I just couldn’t do it.
I actually thought about giving up writing altogether. When I got my copy edits for Secret, I barely gave them a glance. I’d wanted to add more dance info and tweak some things, but I could barely face the manuscript. Here’s my writing career, my frigging DREAM, and I couldn’t even look it in the face.
But you know what happened? As time passed, I started to accept the curve ball life had thrown my way. I realized that our “one shot” baby must be pretty special, if that’s all it took, especially considering my medical history. I realized that I could do this, because life doesn’t give us challenges we can’t handle.
Most importantly: I realized that I loved this baby, and I want this baby, and I can’t wait to welcome this baby into our family. (Stay tuned in March.)
I moved past the dark period, and I was ready to start writing again. And because I’d taken a long time away, it took me a long time to get back into writing. I couldn’t bang out a chapter in two hours. I was lucky to bang out a chapter in a week. (I’m getting back to my former speed, but remember, IT’S NOT A RACE. IT’S NEVER A RACE.)
I had to scrap my outline (I use the term loosely) and my starting chapter for Michael Merrick’s book. It was too wrapped up in that depressing period of my life. Part of me didn’t want to revisit that, because it was too closely tied to a time I didn’t want to think about or acknowledge. And not just that: the experience had changed me. Life had knocked me down, and I’d figured out how to stand back up again. I have a new perspective on Michael and Hannah, and for what they’ve had to do to keep their families together. I now know how to write the book the right way.
And maybe that’s part of the problem with reconnecting to your characters. Maybe your emotional state from when you started the story is too closely tied to dealing with your mother’s illness and death. Maybe you don’t want to reconnect with them. They don’t feel familiar to you, but would you feel familiar to them? If you sit down and read through what you wrote, how do you feel about it? Are you excited about the story? Do you feel proud of it? Do you feel happy about it?
Or do you read it and want to stop? Do you find yourself wondering how you ever wrote such crap?
With my three re-writes of the four brothers’ stories, the books are all completely different. COMPLETELY different. Like I said, if you changed the names of the characters and put them side by side, they wouldn’t look remotely similar. For me, it was all about the characters. That’s what was stuck in my head, and that’s what carried through each book. It was never a revision. It was always a completely new book.

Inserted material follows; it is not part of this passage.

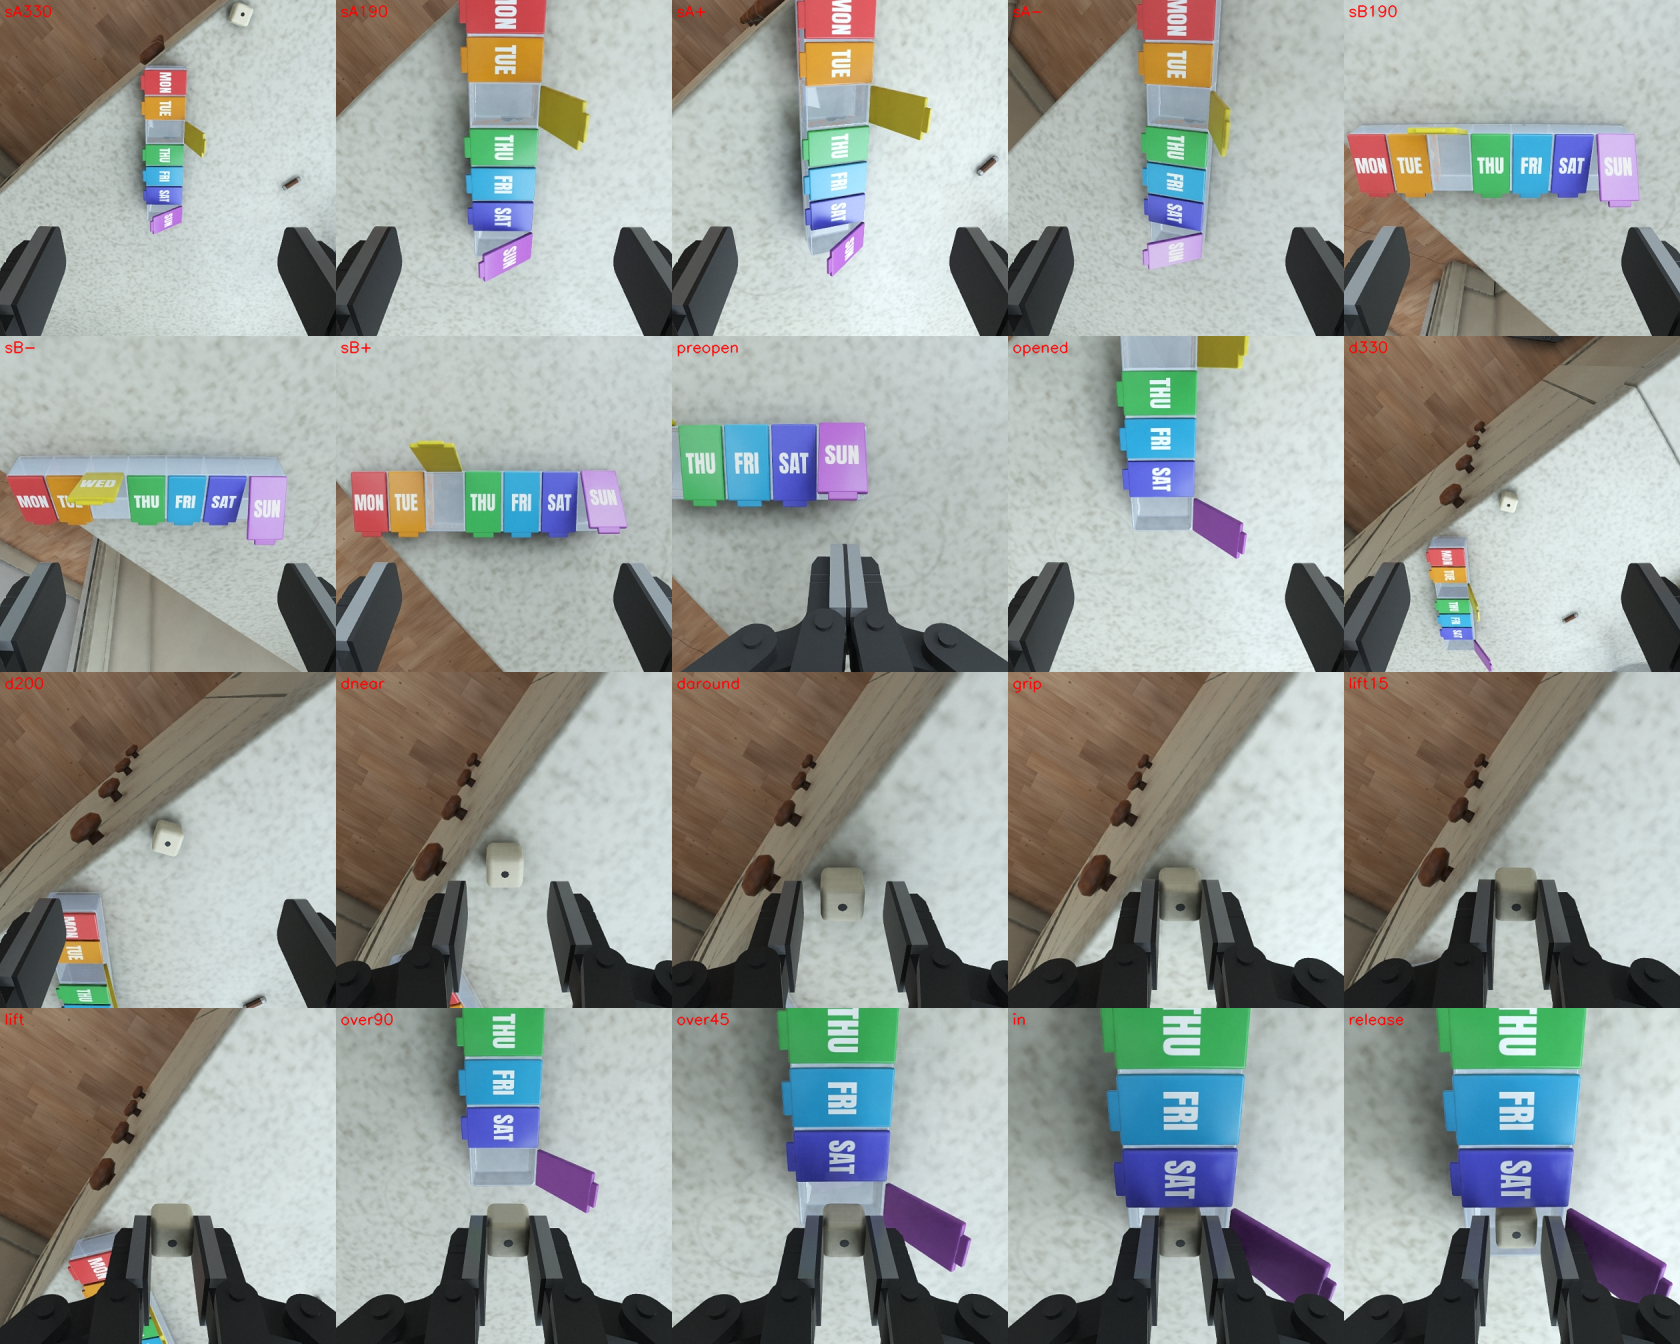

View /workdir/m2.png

What about your story makes you want to pick it up? Was it the plot? Could you restart the book with completely different people, in a different situation or scenario? Or was it the characters? Could you take the same people and put them in a totally different story, with new challenges?
Could you start something entirely new?
Sometimes it’s hard to step away from a project because it feels like you wasted so much time. That’s crap. Don’t feel that you’d be wasting the work you wrote in 2011. Anything you write teaches you something, and like I said last week, it’s never too late to pick up an old manuscript. You can always go back to it later.
Besides, life has probably changed you, too. You got knocked down and you figured out how to stand back up. Use that. Give yourself permission to get back into writing, with your new outlook firmly in mind. Start fresh and see how it goes.
Good luck. Let me know how it works out. I’ll be thinking about you.